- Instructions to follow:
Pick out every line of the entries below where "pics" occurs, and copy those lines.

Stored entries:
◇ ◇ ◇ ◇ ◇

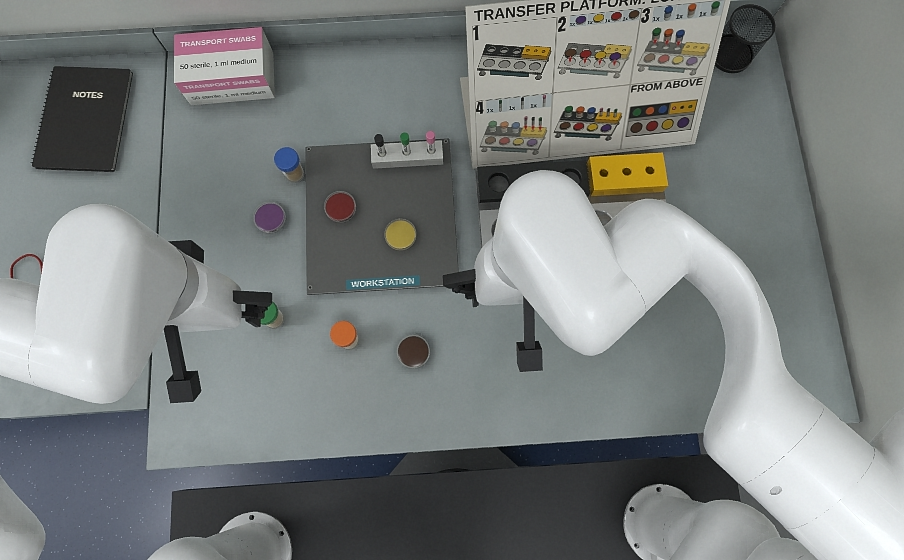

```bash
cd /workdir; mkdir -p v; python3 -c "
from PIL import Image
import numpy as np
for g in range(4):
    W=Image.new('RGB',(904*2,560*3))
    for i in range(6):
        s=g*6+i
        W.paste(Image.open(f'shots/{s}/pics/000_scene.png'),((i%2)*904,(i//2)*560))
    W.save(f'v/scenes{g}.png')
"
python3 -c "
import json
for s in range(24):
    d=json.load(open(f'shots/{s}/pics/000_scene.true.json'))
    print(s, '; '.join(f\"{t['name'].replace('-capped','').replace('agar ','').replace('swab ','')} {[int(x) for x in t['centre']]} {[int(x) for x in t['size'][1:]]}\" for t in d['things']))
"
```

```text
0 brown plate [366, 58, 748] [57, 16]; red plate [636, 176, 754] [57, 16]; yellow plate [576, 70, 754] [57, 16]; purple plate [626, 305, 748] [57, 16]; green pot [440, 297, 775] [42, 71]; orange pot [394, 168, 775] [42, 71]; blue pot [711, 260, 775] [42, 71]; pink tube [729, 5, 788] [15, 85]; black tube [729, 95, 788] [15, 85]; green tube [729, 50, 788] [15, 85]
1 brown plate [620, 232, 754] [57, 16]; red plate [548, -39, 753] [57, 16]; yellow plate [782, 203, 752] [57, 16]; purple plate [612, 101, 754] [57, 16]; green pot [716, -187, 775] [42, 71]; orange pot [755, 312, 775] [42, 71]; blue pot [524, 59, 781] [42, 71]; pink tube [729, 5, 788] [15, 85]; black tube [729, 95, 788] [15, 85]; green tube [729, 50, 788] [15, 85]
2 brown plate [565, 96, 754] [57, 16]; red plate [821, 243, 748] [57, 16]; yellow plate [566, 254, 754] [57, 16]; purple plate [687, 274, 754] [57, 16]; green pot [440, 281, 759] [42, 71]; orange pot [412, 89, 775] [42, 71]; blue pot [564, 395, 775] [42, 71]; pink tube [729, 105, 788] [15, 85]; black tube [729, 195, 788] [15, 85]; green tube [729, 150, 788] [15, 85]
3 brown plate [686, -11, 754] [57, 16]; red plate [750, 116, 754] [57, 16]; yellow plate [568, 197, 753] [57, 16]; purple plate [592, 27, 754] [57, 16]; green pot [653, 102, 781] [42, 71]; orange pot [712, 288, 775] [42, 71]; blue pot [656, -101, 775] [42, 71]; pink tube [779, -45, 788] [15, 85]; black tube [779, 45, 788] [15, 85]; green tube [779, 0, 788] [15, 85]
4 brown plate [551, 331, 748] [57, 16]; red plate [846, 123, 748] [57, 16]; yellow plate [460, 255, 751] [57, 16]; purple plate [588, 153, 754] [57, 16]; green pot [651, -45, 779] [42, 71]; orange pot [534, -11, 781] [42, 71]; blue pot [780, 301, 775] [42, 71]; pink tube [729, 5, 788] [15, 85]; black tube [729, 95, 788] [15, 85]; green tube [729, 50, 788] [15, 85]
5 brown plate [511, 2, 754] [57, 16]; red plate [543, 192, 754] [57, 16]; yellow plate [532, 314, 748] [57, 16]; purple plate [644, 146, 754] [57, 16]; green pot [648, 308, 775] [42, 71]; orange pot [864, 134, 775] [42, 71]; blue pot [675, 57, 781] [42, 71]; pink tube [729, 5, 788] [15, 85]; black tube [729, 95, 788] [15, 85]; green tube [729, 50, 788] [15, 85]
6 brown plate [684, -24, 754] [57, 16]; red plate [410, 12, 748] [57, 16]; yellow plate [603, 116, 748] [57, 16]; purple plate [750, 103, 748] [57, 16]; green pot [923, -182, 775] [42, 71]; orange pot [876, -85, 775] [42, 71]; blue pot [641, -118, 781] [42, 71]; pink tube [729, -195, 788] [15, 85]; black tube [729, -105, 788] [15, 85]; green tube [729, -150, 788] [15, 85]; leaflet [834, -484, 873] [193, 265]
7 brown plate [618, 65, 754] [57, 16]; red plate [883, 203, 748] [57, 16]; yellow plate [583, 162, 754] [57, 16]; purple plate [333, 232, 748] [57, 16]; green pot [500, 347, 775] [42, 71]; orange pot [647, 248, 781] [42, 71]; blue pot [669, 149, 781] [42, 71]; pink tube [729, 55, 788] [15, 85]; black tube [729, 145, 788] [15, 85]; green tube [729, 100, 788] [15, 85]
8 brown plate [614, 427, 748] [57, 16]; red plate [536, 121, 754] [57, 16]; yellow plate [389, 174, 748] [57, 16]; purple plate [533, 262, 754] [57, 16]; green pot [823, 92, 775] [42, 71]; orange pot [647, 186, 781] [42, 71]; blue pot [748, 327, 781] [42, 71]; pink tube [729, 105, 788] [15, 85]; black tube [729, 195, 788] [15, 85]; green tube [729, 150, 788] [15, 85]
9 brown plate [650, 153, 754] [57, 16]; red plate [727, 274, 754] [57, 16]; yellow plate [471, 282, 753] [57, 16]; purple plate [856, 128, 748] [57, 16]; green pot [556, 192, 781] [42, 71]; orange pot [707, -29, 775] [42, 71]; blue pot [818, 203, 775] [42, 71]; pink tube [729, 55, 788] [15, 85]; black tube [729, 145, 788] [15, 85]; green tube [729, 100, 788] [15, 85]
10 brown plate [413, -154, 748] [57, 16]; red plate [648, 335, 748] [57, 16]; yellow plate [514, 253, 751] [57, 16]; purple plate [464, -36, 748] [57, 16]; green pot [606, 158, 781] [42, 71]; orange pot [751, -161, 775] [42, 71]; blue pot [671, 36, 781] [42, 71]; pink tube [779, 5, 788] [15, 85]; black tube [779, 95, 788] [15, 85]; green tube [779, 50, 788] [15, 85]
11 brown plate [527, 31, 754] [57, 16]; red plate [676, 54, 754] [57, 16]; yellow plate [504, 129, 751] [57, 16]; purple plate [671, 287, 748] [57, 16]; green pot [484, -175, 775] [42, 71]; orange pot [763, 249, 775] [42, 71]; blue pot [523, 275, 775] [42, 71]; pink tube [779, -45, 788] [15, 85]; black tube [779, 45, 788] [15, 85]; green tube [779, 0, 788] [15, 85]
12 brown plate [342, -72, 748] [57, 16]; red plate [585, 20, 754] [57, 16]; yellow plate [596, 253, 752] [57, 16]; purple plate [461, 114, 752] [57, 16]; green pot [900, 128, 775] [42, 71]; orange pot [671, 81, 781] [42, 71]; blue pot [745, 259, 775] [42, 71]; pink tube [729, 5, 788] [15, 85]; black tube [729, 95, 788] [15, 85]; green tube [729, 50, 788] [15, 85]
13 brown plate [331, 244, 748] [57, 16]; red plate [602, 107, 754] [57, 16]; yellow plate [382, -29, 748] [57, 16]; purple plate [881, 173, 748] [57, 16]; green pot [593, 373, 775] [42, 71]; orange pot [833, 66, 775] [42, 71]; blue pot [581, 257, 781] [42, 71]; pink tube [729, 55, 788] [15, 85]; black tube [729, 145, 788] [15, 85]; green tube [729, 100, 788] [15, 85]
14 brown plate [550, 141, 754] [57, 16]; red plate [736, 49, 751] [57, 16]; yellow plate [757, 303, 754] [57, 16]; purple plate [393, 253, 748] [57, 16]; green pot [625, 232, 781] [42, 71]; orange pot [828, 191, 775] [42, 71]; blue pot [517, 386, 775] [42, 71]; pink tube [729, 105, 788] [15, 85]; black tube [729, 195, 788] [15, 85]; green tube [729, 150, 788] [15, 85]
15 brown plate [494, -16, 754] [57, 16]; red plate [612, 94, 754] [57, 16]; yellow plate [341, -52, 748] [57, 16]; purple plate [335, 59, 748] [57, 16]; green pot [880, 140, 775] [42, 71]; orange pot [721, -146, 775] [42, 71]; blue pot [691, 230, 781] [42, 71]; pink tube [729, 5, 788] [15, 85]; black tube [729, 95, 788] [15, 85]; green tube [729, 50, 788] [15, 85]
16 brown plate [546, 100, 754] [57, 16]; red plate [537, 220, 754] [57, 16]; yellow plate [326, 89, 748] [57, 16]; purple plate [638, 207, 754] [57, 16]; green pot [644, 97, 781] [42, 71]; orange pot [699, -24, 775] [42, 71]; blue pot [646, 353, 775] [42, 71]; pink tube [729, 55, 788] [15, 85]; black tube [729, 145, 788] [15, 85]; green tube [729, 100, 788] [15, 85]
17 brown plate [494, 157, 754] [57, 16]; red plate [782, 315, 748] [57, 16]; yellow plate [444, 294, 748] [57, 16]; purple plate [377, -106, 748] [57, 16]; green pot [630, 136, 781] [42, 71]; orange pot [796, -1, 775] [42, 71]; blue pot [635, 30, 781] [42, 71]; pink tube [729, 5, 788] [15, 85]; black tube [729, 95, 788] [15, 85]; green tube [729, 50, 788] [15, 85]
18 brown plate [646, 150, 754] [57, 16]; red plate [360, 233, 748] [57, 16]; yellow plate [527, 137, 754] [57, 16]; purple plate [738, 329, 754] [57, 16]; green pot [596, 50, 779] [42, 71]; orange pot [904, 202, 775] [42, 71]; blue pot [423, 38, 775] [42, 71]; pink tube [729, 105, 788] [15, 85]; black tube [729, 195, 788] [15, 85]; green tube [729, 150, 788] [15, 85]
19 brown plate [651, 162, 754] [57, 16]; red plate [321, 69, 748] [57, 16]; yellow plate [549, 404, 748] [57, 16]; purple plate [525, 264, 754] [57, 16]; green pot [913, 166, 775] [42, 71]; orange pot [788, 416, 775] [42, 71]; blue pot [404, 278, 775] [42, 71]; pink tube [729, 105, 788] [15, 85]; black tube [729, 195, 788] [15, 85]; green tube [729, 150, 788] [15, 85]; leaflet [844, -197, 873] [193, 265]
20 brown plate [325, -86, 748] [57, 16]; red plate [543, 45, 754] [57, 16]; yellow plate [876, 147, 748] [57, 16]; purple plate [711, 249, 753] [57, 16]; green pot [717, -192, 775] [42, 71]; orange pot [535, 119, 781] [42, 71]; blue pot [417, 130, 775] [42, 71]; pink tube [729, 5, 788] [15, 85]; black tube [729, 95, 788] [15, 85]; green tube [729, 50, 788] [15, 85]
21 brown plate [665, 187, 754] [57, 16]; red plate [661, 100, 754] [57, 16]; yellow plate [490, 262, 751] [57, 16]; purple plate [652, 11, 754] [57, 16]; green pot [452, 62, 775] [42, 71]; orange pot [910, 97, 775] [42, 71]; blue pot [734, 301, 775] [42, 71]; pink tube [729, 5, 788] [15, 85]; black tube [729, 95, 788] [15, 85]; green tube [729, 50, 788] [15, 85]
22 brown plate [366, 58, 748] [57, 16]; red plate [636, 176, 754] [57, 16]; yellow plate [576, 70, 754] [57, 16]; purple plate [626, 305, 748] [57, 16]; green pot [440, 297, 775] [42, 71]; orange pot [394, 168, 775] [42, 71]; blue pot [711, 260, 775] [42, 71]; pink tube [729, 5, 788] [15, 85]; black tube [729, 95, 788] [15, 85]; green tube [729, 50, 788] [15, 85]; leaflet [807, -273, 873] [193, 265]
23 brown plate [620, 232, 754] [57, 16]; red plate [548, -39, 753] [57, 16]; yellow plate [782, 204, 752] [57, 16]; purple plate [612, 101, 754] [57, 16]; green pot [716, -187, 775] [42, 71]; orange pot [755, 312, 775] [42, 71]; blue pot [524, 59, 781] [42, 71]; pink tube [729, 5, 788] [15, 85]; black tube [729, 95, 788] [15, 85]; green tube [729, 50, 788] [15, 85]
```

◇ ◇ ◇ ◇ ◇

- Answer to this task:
        W.paste(Image.open(f'shots/{s}/pics/000_scene.png'),((i%2)*904,(i//2)*560))
    d=json.load(open(f'shots/{s}/pics/000_scene.true.json'))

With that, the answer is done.